October 8, 2009
Citing the therapies that result from advances in personalized medicine as the next “killer apps” in healthcare, dozens of renowned leaders in this emerging field were in attendance at last week’s Personalized Healthcare National Conference hosted by the OSU Medical Center.
Personalized medicine is the practice of studying an individual’s genetic profile to determine best therapies for treating and preventing disease. Experts believe this approach will create therapies that are so effective, consumers will demand system wide changes in the healthcare industry. During the conference Dr.

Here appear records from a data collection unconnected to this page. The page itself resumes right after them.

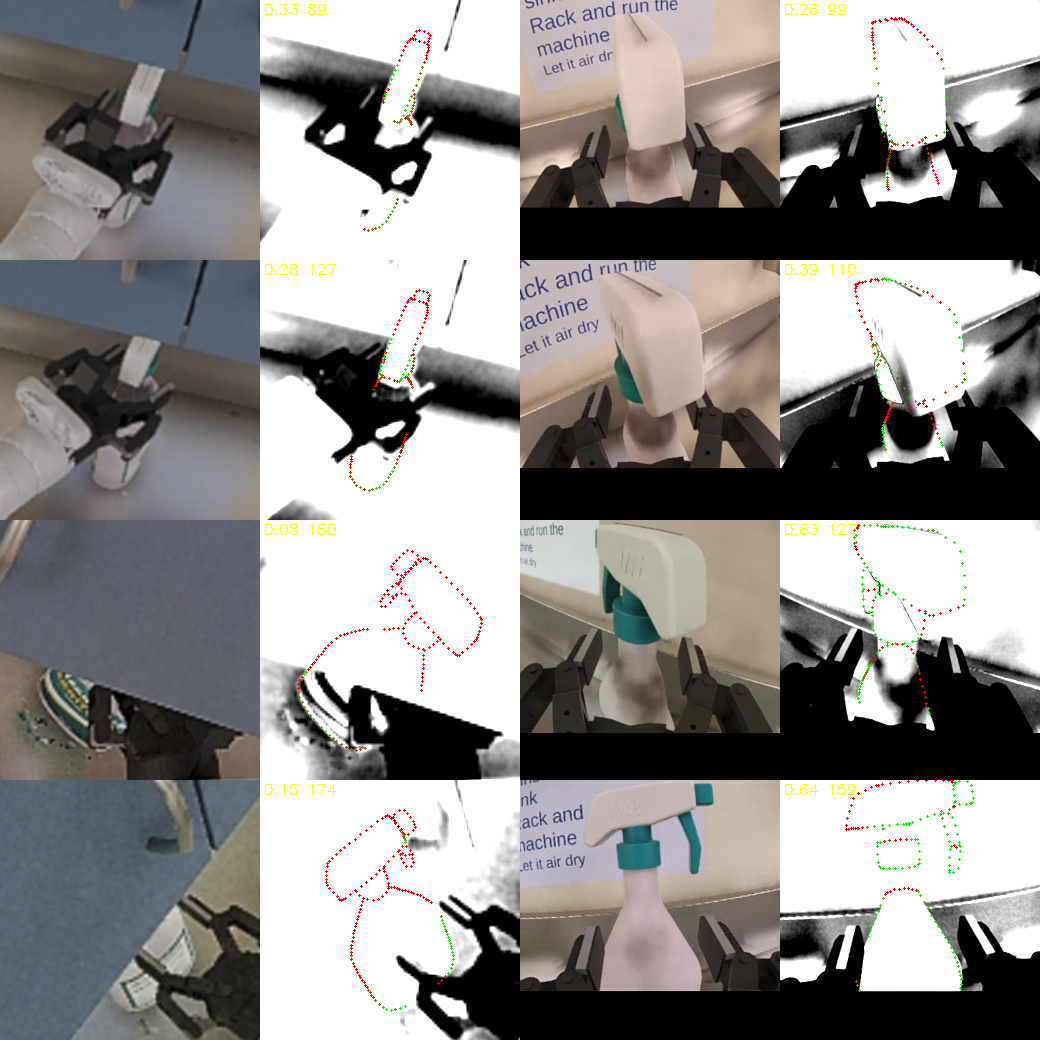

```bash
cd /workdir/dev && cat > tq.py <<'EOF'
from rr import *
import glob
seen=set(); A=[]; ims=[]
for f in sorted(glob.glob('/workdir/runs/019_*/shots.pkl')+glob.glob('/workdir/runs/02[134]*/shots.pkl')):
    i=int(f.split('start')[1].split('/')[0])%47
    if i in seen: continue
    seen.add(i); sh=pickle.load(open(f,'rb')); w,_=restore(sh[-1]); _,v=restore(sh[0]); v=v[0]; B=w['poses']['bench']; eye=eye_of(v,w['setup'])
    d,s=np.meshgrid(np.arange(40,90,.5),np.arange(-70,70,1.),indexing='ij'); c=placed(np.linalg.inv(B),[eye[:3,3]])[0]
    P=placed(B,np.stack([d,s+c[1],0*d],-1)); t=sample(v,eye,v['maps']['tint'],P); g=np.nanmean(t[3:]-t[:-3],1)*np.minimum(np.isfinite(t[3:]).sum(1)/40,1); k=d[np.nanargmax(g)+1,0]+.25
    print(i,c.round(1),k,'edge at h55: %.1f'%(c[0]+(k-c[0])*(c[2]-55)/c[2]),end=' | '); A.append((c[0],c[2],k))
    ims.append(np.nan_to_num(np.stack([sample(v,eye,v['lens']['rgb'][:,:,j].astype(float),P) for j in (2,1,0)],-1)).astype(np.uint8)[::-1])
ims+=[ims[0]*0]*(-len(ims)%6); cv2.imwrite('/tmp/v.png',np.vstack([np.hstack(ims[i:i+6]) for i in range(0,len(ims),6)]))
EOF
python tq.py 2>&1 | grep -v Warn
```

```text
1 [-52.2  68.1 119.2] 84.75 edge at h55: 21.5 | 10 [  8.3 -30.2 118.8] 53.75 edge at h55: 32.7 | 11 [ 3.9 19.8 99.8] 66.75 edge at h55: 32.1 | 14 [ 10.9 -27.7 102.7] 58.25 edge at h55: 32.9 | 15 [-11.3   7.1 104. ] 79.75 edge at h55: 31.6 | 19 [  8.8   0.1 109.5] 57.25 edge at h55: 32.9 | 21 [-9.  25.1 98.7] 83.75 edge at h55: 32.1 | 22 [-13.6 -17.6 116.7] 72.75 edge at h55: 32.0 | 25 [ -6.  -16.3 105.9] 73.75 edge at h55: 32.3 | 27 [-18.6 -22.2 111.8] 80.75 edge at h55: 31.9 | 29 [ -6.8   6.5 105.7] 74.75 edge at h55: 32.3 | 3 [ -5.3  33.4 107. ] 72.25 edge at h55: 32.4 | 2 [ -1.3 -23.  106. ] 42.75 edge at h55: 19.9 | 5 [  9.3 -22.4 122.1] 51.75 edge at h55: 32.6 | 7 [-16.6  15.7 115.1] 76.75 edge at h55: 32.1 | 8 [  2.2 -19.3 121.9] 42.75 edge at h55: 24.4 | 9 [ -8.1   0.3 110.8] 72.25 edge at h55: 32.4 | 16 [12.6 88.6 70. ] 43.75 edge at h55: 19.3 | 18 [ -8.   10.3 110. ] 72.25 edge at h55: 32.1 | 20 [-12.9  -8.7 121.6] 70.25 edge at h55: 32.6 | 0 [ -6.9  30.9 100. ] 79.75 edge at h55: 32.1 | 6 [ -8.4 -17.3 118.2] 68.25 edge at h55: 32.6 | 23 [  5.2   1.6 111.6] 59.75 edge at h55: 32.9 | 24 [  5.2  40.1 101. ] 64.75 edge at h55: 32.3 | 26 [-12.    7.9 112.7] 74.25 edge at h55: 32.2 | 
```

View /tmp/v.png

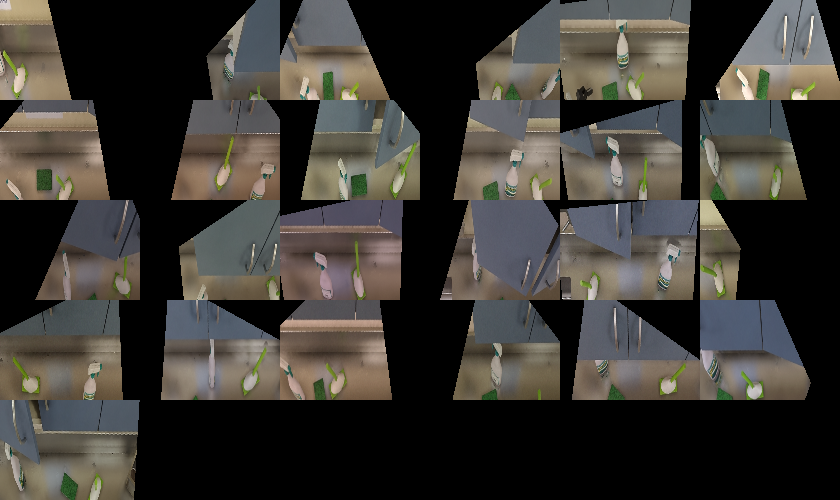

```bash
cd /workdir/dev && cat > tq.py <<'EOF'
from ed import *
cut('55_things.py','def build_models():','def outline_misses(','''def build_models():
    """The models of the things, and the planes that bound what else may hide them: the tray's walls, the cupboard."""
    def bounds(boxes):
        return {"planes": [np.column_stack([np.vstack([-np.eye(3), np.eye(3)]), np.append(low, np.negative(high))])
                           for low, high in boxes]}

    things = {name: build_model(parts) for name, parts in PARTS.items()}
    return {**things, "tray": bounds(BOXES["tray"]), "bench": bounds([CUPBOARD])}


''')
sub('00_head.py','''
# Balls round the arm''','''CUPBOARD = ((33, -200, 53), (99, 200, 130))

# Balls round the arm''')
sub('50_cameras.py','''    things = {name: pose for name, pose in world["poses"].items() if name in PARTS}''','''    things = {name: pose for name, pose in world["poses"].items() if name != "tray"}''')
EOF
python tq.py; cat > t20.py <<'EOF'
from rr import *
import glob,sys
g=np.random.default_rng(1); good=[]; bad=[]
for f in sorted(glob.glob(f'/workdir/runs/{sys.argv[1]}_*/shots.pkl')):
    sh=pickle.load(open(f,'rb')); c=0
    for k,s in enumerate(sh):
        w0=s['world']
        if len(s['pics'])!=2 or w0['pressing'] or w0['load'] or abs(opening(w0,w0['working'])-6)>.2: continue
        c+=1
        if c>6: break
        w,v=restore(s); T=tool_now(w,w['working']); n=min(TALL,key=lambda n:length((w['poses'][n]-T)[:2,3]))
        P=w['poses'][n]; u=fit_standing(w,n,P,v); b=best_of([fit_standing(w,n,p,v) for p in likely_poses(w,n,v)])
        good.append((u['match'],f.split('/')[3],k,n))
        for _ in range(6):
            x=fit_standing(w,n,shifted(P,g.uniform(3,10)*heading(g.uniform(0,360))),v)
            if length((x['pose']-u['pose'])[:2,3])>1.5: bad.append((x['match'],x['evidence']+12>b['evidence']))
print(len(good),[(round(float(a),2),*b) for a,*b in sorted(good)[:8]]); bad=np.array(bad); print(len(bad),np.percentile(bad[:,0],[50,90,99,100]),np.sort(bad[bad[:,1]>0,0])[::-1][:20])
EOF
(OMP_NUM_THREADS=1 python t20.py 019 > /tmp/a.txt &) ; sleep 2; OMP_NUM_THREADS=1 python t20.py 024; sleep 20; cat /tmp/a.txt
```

Leroy Hood, president of the Institute for Systems Biology and the inventor of the DNA gene sequencer, said that new therapies based on personalized medicine will be so effective that they will drive the transformation of healthcare from its current state of trial-and-error effectiveness.
Hood says he envisions over the next 10 years that not only will patient data analysis become more cost-effective and prevalent, but that there will also be advances in home-based testing that will enable individuals to check their therapeutic response to given therapies. “If you take Lipitor, why not test your genetic assays three to four times a week,” he says.
OSU plans to collaborate with the Institute for Systems Biology to form the P4 Medical Institute which will accelerate movement toward predictive, personalized, preventive and participatory healthcare.
For more information on this story, see the release from OSU Medical Center.
For more news and recaps on last week’s conference see the OSU personalized medicine blog.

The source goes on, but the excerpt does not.